Written by Shaun Mcmanus
Pub licensee at Teal Farm Pub Washington NE38. Marston’s CRP. 5-star EHO. NSF audit passed March 2026. 180 covers. 15+ years hospitality. UK pub tenancy, pub leases, taking on a pub, pub business opportunities, prospective pub licensees

Last updated: 24 April 2026

Star Pubs and Bars owns over 2,000 pubs across the UK — but ownership doesn’t guarantee fair rent or genuine operator support. As Heineken’s tied estate, Star operates within a different commercial framework than the traditional British pubco model many licensees expect. This matters because rent calculation, product tie obligations, and support quality differ significantly from what you’ll find at Marston’s, Punch, or Admiral Taverns.

If you’re considering a Star pub tenancy, you need to know exactly how their rent model works, what support you’ll actually receive (versus what’s promised), and whether the financial numbers stack up against other pubcos. I’ve spent 15 years in hospitality and three years running a tied pub under Marston’s CRP — I understand the real mechanics of pubco relationships, NSF audits, and the difference between what looks good on paper and what actually works on the ground.

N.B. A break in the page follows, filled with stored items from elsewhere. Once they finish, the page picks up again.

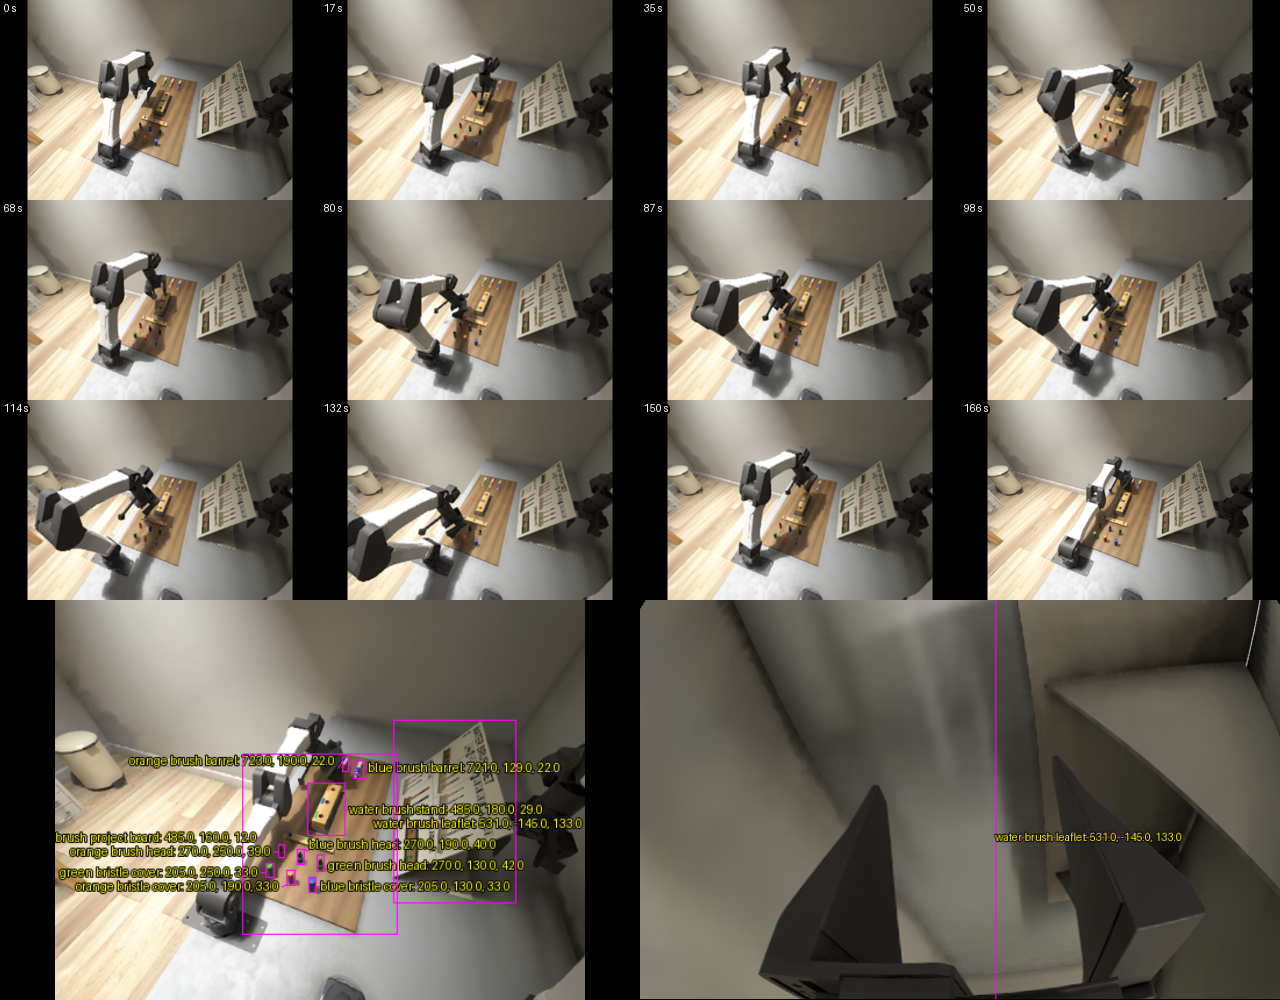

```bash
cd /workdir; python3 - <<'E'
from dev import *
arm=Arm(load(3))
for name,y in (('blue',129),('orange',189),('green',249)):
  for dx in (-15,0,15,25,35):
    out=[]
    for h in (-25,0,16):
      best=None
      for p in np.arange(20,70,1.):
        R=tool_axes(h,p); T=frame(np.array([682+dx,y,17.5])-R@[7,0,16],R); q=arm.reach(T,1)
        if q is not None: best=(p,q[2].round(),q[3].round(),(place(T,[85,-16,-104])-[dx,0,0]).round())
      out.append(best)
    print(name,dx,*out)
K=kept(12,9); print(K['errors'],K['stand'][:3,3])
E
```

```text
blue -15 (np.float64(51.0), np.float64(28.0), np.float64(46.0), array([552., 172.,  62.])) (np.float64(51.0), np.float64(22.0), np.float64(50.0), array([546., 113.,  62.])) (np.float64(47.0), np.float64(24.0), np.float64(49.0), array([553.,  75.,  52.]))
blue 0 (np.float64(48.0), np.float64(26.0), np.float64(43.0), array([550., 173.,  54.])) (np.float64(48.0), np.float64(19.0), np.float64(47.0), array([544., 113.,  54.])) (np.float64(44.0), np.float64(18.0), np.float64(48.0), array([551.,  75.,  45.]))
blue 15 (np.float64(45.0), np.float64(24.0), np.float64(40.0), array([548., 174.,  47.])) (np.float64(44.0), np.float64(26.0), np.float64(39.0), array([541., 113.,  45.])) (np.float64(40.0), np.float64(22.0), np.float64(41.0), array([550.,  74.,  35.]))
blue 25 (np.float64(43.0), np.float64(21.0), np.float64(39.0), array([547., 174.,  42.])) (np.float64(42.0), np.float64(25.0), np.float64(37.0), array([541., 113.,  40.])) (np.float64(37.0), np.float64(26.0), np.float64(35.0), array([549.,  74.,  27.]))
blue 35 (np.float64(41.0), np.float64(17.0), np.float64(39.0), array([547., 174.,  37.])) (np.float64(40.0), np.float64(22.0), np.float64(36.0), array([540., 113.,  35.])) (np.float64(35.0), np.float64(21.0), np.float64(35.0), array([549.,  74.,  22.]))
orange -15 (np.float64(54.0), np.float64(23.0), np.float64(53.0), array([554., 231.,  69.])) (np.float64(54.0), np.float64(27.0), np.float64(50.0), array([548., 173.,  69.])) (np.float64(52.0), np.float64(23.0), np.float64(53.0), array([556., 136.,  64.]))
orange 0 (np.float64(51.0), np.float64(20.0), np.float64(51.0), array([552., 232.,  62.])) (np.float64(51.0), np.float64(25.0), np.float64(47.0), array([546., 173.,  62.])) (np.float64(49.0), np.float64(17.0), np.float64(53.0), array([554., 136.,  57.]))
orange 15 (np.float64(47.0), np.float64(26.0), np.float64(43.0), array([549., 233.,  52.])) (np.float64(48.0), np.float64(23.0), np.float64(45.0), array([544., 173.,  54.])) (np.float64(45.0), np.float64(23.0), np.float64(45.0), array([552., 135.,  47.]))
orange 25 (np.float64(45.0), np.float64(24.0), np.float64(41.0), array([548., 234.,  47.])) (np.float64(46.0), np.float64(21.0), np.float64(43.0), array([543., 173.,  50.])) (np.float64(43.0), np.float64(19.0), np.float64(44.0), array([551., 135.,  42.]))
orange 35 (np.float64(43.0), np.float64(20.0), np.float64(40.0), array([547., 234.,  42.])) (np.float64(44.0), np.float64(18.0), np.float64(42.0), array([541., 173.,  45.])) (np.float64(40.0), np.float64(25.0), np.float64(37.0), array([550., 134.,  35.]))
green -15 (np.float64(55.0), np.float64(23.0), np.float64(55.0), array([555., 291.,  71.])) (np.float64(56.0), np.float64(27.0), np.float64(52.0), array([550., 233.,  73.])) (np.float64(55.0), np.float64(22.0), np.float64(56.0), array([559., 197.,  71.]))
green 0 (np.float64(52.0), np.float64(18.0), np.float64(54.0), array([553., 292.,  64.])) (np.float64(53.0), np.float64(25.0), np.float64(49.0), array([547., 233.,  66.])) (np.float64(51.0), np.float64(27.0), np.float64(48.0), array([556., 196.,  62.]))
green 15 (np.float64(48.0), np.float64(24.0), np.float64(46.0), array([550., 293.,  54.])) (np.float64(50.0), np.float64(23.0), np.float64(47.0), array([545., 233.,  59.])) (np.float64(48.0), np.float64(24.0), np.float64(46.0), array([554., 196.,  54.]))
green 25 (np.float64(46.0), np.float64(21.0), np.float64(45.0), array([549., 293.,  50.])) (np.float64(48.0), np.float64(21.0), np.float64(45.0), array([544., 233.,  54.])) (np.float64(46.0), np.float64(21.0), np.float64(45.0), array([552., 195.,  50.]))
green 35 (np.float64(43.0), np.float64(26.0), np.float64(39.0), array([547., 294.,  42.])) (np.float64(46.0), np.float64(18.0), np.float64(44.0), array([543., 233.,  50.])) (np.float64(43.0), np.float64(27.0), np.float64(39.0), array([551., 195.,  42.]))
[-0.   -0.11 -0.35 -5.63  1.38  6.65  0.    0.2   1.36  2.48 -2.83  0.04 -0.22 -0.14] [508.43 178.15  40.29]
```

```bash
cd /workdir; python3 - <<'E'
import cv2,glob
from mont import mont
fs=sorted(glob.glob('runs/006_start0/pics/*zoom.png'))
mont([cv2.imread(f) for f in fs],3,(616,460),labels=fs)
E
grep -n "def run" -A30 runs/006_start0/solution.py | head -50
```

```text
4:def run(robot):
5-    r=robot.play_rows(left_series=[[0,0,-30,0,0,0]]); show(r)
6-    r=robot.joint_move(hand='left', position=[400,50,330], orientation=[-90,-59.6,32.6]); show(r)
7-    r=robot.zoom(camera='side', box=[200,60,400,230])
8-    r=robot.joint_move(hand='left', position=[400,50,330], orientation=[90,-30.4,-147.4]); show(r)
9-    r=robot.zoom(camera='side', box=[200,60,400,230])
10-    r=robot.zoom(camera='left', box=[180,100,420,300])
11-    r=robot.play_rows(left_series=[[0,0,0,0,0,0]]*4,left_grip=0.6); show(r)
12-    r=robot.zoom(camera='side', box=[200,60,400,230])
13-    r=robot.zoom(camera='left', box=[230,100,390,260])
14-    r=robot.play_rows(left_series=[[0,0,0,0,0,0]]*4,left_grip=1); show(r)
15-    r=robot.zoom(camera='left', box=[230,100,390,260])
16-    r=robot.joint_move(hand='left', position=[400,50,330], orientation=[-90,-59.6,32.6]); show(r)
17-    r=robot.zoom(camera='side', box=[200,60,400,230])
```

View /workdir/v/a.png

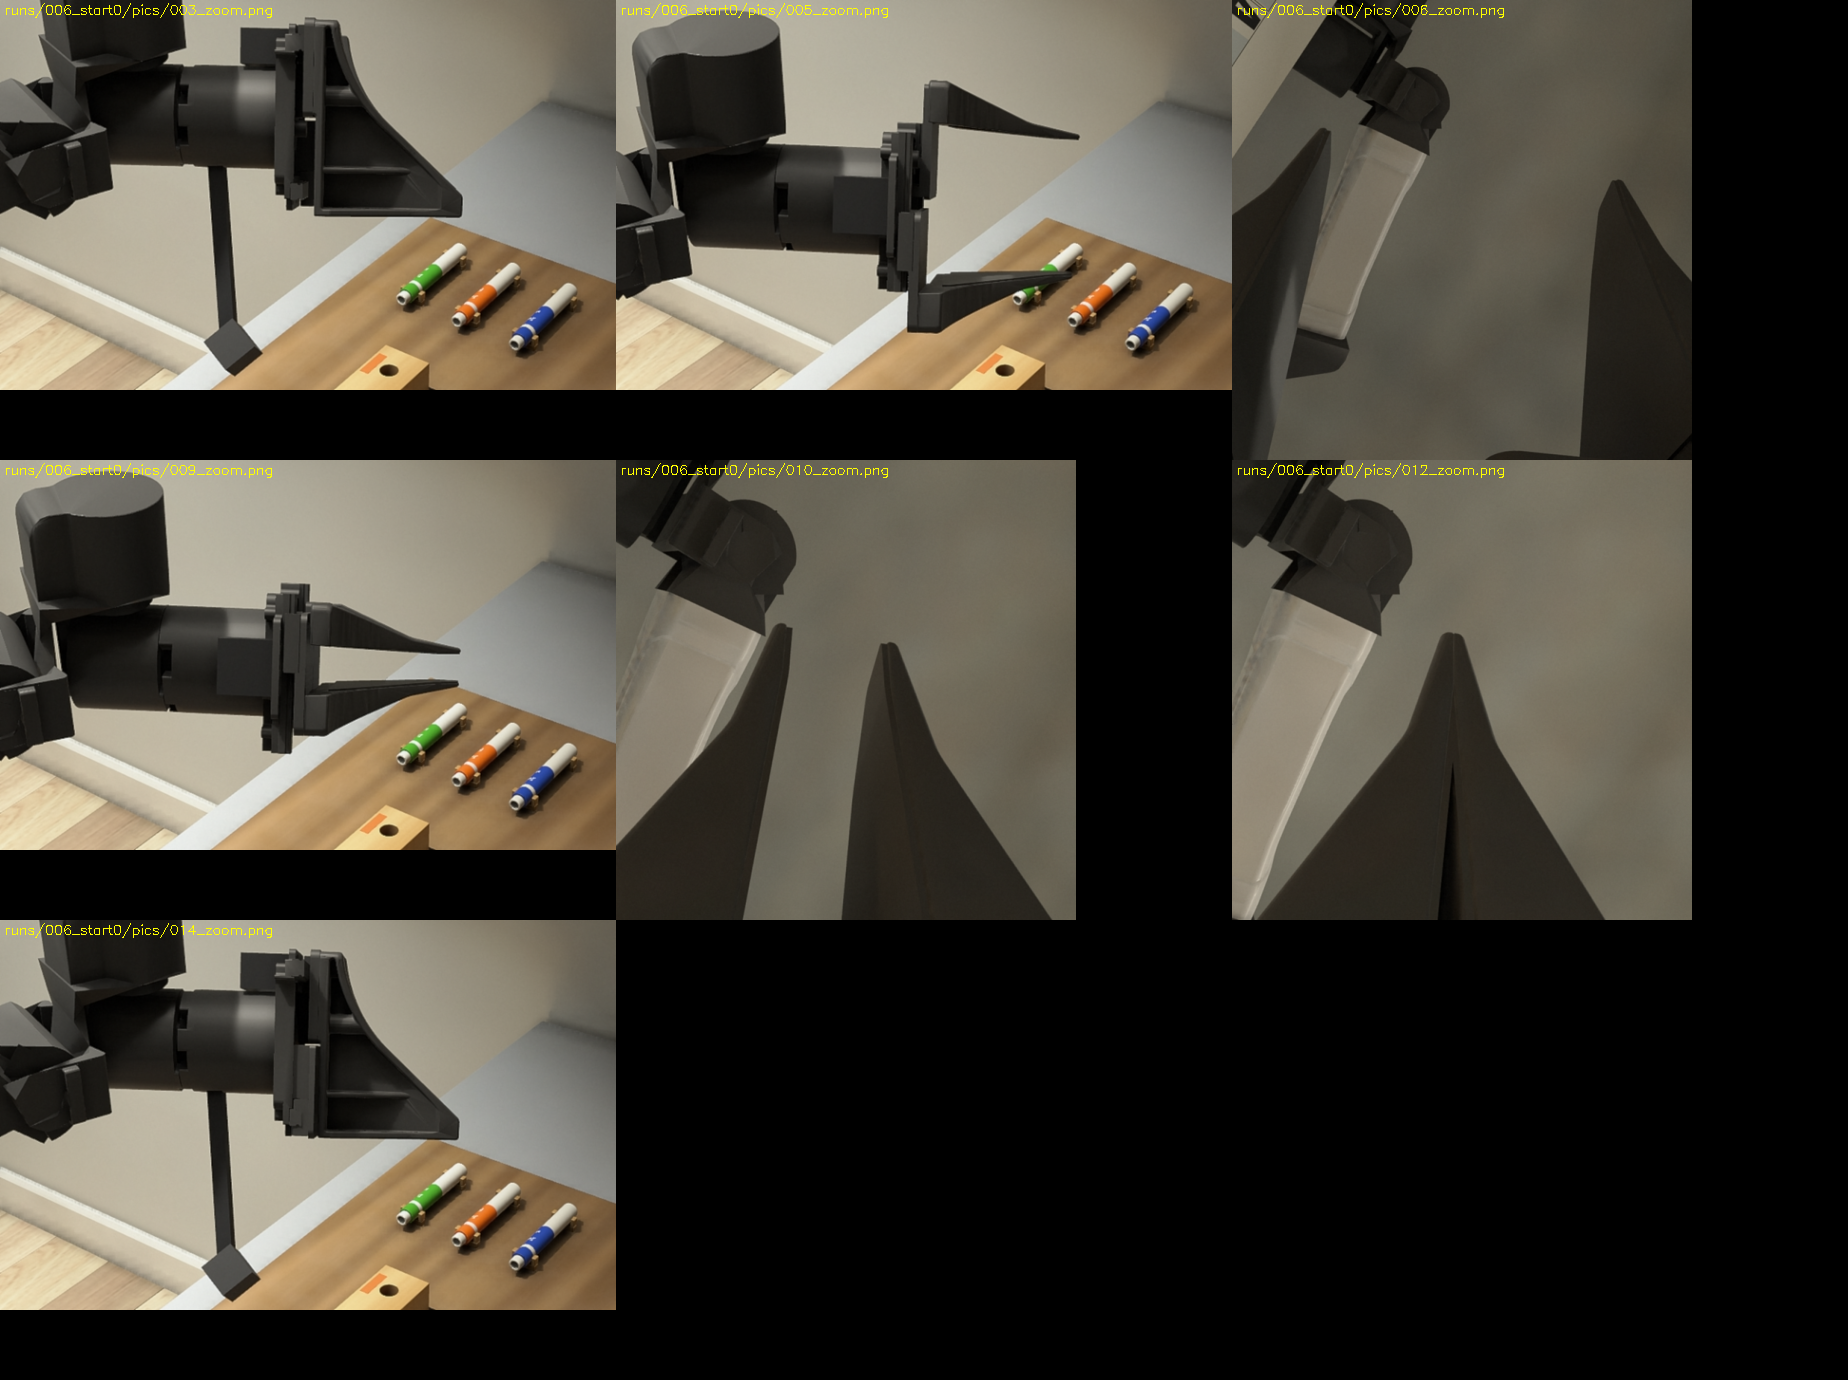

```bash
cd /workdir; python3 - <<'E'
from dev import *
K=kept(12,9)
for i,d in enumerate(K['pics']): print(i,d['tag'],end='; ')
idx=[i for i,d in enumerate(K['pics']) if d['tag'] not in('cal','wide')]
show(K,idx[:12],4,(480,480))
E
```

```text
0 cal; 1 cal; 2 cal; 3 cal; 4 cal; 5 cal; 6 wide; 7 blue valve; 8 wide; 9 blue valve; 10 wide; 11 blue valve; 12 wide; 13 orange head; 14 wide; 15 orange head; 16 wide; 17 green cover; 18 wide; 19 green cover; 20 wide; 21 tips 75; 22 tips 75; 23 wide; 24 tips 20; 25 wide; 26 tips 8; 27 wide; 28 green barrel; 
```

This review cuts through the marketing. You’ll learn what Star Pubs tenants actually experience, how their rent and tie obligations compare to competitors, and the specific red flags to watch before you sign anything.

Key Takeaways

  • Star Pubs rent is calculated using Fair Maintainable Trade methodology, typically 12-15% of turnover for established pubs, with adjustments every 3-5 years based on your actual performance.
  • Heineken’s ownership means product tie is stricter than traditional pubcos; you’ll source beer through Star’s procurement, limiting negotiation on margins and supplier choice.
  • BDM (Business Development Manager) responsiveness varies significantly; some licensees report strong support, others describe reactive rather than proactive engagement.
  • Operating costs under a Star tenancy typically run 35-40% of turnover when rent is factored in, leaving 40-50% gross profit before labour, utilities, and tax — achievable but requires disciplined cost control.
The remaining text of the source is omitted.